The Chinese master T’ien-t’ai wrote, “Voices do the Buddha’s work.” I understand what he meant. Whatever realization may come by way of silence, our happiness is never won that way. Happiness is not happiness unless it is shared. For happiness is the one thing in all the world that comes to us only at the moment we give it, and is likewise increased by being given away. Even the so-called “insentient” beings of the natural world—rocks, water, dust motes, sand—understand this truth and therefore never hold back anything of themselves. We may sit at the feet of the wisest lama or Zen master, and if he fails to understand this truth, we would do better to take our teaching from a stone.

Happiness is not happiness unless it is shared. For happiness is the one thing in all the world that comes to us only at the moment we give it, and is likewise increased by being given away.

Of course, T’ien-t’ai is referring to the voices of those who preach the Lotus Sutra. But there is some controversy as to what that really means. There are those who recite the entire sutra, or only one or two of its chapters, and feel satisfied that they have done the Buddha’s work. Others recite only the title, Nam-myoho-renge-kyo, which admittedly does sound a little like the croaking of frogs, and teach others to do the same. Nichiren insisted that we preach the Lotus Sutra by being willing to risk everything to protect and proclaim its teaching—that all beings throughout the ten worlds, without exception, have Buddha-nature and can therefore attain enlightenment in their present form. He called this “preaching the sutra even at the cost of one’s life.”

It is a strange paradox that true happiness can come only at the price of the lives of those who seek it, but that is the basic idea of the Mahayana. Underneath the panoply of Buddhist teachings on bodhisattvahood, compassion, and the like, lies one radically simple law: We must be willing to give all for all, to sacrifice everything for the sake of other beings, up to and including our lives.

In the eternal scheme of things, we all sacrifice our lives, whether we are awake to this fact or not. This vast interdependence, in which the disappearance of one thing paves the way for the appearance of another, is the essence of life itself. Like the rest of nature, frogs understand this truth and offer themselves up on the altar of eternity without hesitation or regret. Only in the human realm does it become necessary to have something like Mahayana Buddhism to instruct us in doing what should come as naturally as dusk to the day.
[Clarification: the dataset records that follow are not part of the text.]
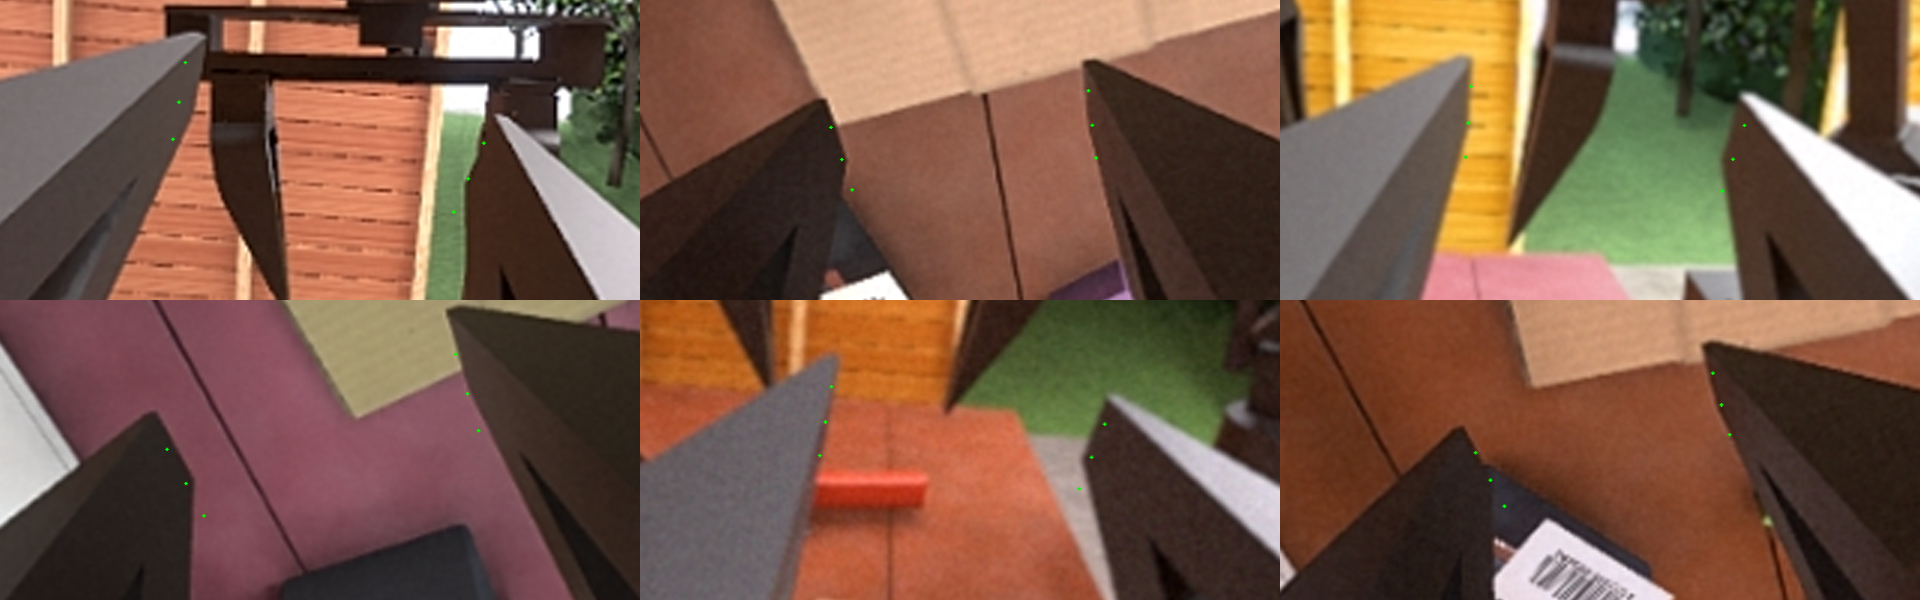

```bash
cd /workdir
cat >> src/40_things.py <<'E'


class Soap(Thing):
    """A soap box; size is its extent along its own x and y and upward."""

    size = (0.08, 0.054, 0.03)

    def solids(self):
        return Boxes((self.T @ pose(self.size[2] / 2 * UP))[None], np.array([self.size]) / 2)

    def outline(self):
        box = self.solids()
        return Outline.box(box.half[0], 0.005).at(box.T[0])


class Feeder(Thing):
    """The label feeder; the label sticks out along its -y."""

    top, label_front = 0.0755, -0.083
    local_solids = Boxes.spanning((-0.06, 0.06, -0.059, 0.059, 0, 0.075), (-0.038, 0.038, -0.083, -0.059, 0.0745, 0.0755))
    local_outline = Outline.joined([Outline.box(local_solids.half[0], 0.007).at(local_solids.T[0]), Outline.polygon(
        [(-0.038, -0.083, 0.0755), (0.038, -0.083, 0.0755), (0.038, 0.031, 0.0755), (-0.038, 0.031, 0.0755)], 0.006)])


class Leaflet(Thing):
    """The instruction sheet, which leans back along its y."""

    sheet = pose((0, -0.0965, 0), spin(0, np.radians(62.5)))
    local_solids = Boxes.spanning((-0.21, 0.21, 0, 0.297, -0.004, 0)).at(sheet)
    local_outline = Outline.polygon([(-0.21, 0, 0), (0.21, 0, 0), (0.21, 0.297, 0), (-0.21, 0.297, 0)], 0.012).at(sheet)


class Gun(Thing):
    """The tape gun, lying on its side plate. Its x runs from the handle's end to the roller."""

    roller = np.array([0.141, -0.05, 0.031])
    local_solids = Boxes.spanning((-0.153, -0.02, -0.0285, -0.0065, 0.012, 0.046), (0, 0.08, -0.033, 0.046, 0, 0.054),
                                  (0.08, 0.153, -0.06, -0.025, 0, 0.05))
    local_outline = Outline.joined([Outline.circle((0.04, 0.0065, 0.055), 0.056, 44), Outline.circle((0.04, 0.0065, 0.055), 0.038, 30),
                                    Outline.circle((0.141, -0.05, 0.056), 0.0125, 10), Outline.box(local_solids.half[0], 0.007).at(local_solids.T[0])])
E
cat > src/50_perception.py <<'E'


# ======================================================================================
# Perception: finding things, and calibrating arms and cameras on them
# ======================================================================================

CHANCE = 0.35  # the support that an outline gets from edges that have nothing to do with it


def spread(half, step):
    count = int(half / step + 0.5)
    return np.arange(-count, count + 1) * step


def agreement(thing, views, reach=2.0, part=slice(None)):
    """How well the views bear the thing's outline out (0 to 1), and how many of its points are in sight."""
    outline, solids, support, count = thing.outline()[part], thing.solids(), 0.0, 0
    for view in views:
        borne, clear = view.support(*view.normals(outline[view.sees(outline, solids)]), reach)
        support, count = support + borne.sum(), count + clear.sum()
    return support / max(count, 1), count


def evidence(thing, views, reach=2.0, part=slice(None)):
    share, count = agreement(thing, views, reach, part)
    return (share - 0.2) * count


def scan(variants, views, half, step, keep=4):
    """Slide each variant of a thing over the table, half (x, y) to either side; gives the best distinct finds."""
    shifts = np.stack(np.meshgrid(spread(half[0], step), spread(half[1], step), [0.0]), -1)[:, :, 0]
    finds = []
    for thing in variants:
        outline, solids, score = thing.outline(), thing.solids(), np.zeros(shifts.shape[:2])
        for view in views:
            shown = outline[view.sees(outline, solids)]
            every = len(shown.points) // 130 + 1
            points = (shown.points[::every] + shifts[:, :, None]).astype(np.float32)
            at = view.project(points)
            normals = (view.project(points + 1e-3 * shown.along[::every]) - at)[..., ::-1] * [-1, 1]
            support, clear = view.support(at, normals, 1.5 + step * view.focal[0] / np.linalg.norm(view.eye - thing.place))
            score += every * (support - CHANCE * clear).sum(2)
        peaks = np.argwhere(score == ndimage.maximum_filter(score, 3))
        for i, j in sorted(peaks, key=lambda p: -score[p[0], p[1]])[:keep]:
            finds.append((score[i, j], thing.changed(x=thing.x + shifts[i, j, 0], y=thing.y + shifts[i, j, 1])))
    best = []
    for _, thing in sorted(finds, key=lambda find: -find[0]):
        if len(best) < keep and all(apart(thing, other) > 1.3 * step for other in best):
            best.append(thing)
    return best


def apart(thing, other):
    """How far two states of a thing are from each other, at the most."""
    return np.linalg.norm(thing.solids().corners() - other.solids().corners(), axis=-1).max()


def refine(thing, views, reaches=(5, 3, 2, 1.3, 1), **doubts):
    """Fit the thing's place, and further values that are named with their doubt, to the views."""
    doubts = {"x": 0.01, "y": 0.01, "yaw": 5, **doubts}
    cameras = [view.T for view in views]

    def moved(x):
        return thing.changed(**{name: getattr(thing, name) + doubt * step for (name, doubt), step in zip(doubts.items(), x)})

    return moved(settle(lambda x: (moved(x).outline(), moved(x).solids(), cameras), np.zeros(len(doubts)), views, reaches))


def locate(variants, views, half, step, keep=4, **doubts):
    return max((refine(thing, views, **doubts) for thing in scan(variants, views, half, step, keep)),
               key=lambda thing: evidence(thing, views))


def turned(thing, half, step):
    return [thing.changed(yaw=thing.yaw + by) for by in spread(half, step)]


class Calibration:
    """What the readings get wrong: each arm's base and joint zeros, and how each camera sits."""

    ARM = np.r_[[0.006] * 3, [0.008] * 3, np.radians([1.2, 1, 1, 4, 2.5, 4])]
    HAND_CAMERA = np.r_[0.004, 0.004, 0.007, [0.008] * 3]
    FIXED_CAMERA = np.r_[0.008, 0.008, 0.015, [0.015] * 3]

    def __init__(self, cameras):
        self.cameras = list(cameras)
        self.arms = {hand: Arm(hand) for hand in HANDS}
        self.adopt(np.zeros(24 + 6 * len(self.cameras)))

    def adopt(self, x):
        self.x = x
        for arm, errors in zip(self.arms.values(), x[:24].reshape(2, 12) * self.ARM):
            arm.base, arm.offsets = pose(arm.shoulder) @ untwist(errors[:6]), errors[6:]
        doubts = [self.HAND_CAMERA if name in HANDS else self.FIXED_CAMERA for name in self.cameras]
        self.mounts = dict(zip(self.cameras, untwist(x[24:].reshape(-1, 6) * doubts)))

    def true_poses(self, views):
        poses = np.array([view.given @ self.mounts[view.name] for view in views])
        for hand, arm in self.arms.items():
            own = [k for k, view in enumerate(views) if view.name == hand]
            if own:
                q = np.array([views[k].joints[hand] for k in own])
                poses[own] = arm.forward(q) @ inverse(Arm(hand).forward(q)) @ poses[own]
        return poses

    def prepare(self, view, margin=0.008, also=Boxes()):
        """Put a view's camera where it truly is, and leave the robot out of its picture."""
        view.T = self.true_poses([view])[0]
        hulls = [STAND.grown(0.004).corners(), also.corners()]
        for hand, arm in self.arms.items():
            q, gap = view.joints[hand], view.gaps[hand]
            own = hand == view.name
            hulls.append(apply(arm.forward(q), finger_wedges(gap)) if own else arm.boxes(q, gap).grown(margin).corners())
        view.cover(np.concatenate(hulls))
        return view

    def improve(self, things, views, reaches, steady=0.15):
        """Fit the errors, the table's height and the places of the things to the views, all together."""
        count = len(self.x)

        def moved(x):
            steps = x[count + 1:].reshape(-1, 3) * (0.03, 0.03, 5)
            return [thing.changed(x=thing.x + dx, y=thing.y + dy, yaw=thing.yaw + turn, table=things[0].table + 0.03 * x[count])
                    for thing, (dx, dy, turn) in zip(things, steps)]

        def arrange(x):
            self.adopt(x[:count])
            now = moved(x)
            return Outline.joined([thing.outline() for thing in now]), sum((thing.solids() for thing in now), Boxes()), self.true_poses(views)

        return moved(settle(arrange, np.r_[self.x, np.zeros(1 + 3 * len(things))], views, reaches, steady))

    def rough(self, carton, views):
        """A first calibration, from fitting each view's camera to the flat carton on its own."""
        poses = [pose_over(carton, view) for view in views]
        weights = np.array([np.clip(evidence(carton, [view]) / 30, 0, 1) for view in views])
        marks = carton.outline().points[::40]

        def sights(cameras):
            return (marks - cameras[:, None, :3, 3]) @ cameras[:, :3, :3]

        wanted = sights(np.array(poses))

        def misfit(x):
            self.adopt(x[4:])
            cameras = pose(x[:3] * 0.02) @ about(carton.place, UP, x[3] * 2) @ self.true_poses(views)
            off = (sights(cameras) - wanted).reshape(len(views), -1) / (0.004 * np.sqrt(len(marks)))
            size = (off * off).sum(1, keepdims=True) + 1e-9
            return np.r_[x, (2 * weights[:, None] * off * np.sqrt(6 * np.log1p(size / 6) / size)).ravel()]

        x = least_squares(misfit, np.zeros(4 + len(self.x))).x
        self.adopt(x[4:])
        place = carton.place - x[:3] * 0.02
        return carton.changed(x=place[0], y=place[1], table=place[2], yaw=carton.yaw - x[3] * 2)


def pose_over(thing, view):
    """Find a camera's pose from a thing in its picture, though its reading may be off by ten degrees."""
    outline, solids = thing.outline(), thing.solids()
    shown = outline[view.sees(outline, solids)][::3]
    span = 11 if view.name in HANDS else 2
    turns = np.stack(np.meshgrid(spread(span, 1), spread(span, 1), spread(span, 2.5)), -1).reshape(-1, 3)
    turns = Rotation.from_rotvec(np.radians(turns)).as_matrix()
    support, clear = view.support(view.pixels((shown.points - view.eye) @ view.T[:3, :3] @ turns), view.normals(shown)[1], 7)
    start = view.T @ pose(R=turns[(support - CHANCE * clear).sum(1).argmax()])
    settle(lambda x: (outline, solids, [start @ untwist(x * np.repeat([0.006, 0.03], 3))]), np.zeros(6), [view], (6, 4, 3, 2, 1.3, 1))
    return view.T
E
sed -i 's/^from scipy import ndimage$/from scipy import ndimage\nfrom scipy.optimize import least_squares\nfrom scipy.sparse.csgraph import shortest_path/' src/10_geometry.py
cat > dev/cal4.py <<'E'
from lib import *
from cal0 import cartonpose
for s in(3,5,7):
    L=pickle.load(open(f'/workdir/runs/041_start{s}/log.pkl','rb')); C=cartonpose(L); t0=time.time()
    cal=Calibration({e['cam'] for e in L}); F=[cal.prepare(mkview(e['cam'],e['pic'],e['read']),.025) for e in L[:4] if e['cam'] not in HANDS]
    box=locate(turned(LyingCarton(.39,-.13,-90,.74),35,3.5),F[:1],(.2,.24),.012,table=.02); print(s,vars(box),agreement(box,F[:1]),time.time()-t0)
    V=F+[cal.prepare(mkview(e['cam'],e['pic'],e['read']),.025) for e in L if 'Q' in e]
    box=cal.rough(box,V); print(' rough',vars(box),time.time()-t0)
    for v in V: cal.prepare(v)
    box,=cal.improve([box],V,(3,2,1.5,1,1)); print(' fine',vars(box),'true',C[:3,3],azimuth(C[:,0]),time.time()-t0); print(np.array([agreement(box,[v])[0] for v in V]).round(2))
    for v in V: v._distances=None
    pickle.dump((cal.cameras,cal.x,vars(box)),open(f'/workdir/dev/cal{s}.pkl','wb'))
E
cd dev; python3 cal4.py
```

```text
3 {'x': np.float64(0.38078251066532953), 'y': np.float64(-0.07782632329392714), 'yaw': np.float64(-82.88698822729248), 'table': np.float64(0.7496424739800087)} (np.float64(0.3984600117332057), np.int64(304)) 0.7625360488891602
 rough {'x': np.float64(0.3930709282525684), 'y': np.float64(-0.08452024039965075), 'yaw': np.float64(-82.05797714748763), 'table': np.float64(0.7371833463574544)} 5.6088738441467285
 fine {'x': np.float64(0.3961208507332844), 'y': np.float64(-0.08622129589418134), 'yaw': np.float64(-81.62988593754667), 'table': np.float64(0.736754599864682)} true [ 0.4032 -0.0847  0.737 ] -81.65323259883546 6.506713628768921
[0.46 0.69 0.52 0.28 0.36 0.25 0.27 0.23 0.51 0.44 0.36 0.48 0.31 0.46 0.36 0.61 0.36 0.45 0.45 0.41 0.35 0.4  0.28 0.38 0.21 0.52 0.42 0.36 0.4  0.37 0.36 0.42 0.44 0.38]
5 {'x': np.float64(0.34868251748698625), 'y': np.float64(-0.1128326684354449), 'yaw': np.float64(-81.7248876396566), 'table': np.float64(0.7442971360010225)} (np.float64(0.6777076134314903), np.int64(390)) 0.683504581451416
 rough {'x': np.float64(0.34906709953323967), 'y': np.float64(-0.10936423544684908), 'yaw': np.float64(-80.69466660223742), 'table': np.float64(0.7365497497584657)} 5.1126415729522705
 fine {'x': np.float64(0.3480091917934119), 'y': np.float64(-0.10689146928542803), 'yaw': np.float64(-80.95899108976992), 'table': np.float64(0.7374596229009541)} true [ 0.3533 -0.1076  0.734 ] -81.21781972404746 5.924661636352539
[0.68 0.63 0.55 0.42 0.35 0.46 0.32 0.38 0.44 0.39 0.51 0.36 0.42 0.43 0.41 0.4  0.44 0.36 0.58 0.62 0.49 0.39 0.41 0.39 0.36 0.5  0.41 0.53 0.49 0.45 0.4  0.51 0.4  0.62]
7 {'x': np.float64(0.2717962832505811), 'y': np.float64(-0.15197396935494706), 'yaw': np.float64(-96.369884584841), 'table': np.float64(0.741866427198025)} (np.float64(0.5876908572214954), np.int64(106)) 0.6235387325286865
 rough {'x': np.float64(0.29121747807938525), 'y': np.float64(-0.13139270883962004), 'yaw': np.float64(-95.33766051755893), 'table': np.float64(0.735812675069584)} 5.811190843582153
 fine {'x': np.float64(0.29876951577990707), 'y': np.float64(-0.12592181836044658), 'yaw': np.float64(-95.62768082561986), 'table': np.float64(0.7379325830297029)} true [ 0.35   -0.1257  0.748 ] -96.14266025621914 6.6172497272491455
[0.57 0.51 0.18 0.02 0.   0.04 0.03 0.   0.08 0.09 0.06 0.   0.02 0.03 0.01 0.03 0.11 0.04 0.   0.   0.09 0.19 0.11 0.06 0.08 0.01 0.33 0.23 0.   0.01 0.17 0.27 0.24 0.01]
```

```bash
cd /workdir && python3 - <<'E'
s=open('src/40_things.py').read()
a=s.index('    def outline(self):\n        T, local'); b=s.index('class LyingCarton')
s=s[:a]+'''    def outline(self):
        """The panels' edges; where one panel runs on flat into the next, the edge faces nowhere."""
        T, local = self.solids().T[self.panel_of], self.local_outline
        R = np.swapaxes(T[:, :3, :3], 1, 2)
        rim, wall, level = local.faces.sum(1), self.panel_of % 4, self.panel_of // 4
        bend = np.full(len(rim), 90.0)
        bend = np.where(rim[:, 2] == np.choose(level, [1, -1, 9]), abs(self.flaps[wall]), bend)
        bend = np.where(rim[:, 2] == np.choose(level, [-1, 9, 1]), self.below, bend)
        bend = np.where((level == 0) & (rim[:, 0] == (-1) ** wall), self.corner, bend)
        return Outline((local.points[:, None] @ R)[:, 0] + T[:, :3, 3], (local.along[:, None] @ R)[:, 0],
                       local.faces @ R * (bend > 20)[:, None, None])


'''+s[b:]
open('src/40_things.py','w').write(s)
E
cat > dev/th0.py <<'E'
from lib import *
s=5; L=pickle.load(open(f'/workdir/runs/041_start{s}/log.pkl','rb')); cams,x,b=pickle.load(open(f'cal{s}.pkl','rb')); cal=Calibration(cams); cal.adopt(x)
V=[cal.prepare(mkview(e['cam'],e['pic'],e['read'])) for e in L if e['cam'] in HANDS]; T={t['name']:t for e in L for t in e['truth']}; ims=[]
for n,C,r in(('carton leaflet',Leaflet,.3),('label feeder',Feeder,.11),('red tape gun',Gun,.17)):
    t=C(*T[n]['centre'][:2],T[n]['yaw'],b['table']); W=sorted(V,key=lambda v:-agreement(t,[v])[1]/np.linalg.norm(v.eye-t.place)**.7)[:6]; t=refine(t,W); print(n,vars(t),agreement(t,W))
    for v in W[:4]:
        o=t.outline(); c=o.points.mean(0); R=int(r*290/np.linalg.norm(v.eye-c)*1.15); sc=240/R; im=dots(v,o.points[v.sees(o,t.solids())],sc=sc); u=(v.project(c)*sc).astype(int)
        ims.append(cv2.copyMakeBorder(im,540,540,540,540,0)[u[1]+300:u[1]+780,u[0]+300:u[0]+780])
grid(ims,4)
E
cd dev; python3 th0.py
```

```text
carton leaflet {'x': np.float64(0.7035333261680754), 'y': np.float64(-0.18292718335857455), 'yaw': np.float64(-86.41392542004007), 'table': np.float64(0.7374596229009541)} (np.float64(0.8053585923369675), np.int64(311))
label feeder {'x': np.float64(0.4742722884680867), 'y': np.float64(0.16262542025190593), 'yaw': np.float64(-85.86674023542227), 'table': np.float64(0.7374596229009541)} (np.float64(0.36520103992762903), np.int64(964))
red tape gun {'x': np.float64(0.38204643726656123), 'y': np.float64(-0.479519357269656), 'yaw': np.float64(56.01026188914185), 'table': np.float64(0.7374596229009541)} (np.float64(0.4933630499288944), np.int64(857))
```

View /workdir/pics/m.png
Be that as it may, only as human beings do we have the opportunity to acknowledge this truth and knowingly participate it in, and in all the universe there can be no greater happiness than this.

On nights when the frogs don’t sing, I sometimes read from the letters of Nichiren instead, where I find the same level of nurturance and companionship, the same basic life force that the frogs spill out without thinking, syllable by syllable, in their spring song. There, I find one theme repeated over and over and over: “How could giving up a body that will decay uselessly for the sake of the Lotus Sutra not be exchanging rocks for gold?” Dogen’s comment notwithstanding, the frogs understand implicitly that life is only song and so sing sweetly—and happily—for the sake of all beings, until their bodies are gone.